Despite that Timewarp is included free, many knowledgeable After Effects artists still depend on Twixtor (RE:Vision Effects); like 3D trackers, keyers, and other automated solutions, this is more a question of what works for you than of one being better than another. A demo of Twixtor can be found on the book’s disc.

Tip

Tip

Did you notice back in the Motion Blur section that Timewarp can be used to generate procedural motion blur without retiming footage (Figure 2.23)?

Footage that is shot overcranked (at high speed, a) typically lacks sufficient motion blur when retimed. Timewarp can add motion blur to speed up footage; it can even add motion blur to footage with no speed-up at all, in either case using the same optical flow technology that tracks individual pixels. It looks fantastic.

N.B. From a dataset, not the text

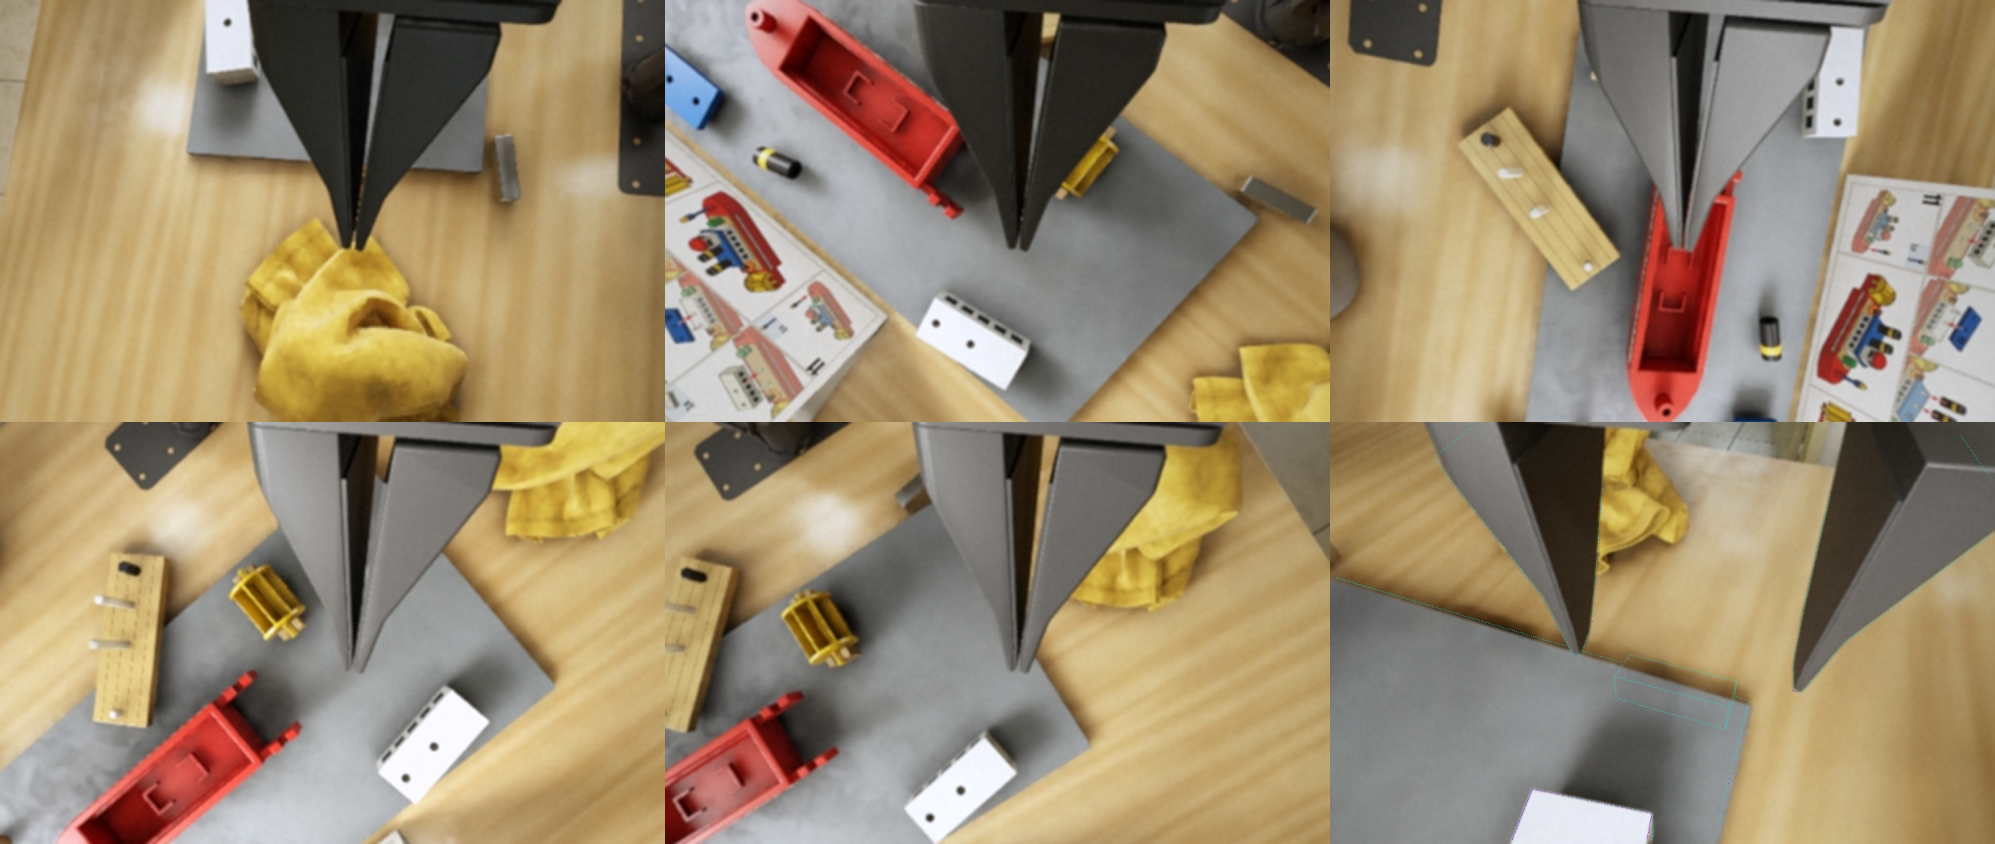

Figure 2.23. Footage that is shot overcranked (at high speed, a) typically lacks sufficient motion blur when retimed. Timewarp can add motion blur to speed up footage; it can even add motion blur to footage with no speed-up at all, in either case using the same optical flow technology that tracks individual pixels. It looks fantastic.

Conclusion

The elegance and logic of the After Effects Timeline is not always evident to the new user, but this chapter taught you that shortcuts and other workflow enhancements help streamline what might otherwise be tedious or exacting edits. The Timeline and Graph Editor, once mastered, give you the control you need over the timing and placement of elements.

If this chapter’s information seems overwhelming on first read, keep coming back to it so that specific tips can sink in once you’ve encountered the right context in which to use them.